Le Labo Laurier 62

In the Mix: The Unique Perfumes of New York City

MixByMe ™  inventor and company founder Melanie Werner loves to find the best in the alluring world of fragrance and cosmetics. Every week we’ll share highlights from her coveted travel notebook of what she saw, smelled, and loved while on the road– while she was In the Mix.

Melanie’s travels often take her to New York– a city burgeoning with possibilities. In typical New York fashion, there’s some unique perfumeries that are truly pushing the envelope with interesting scent creations.

 

Unique perfume #1: Le Labo

Unique perfume Le Labo Laurier 62
Le Labo’s Laurier 62 candle, with 63 different ingredients. Image courtesy of the Le Labo website.

“We believe fine perfumery must create a shock – the shock of the new, combined with the shock of the intimately familiar.” -Le Labo manifesto

Le Labo tops Melanie’s list for their off-beat approach to perfumery, which is thoroughly and proudly detailed in their manifesto. And the scents work surprisingly well together. A Le Labo fragrance is named for its one main base ingredient (such as rose or sandalwood), followed by a number, which counts out the total ingredients in the mix (i.e., Vetiver 46). The most complicated of all being the exquisite Laurier 62 candle and home scent (Le Labo describes this one as “a mess”). Trying to identify and explain exactly what’s in one of their perfumes is an exercise in futility– yet also a near necessity as the fragrances are so complex, interesting, and noteworthy.

Last summer when Melanie visited Le Labo’s company headquarters in SOHO, she said, “Divine fragrances waifed through the hallways; I merely had to smell my way to their front door.”

 

Unique perfume #2: Bond No. 9

Unique perfume Bond No. 9 Andy Warhol Lexington Avenue
This scent gives homage to Andy Warhol’s life on Lexington Avenue as an illustrator, mainly of shoes. Image courtesy of the Bond No. 9 website.
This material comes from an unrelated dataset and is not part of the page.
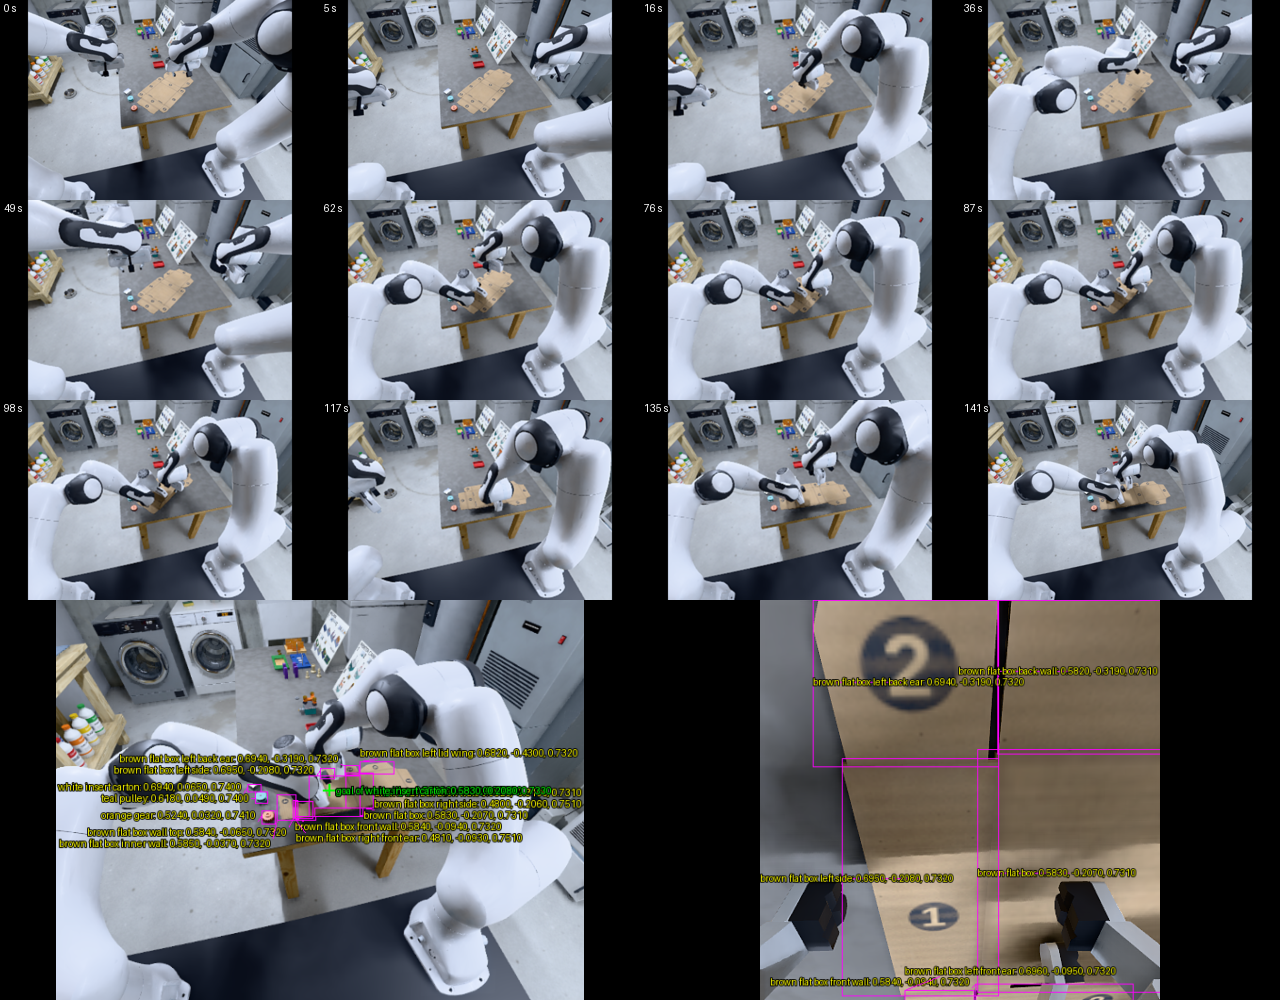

“Bond No. 9 collection has a dual mission: restore artistry to perfumery, and mark every New York neighborhood with a scent of its own.” -Bond No. 9 philosophy

Bond No. 9 pays loving homage to New York through both its name (the headquarters boutique is at 9 Bond Street, in NoHo) and its full-blown fragrance collection. Each scent is formulated around a neighborhood in one of the five boroughs, with a focus on Manhattan, and is produced in the metro area. With each blend featuring an 18-22% concentration of pure perfume oil, Bond No. 9 perfumes are also known as some of the strongest on the market. The company also collaborated with the Andy Warhol Foundation to create unique scents packaged in bottles featuring Warhol’s artwork (and Warhol is a Pittsburgh native just like Melanie!).

 

Unique perfume #3: Frédéric Malle

Unique perfume Frédéric Malle Dominique Ropion Portrait of a Lady
Dominique Ropion composed ‘Portrait of a Lady’ with high doses of rose essence and patchouli heart. Image courtesy of the Frédéric Malle website.

“Eliminate all that is superfluous or merely decorative.”  -Frédéric Malle’s credo

For Frédéric Malle, the nose is everything. Malle created the Editions de Parfums, which is bringing perfumery back to its basics by having the world’s greatest perfumers, or “noses,” compose exclusive, creative fragrances to be sold directly under their own names. Each blend is a highly original scent perfected to the unique olfactory preferences of each highly skilled nose. Malle asks that the noses not just make “pretty scents” but craft fragrances that enrapture and embrace the body of each wearer, while still remaining true to the noses’ original visions.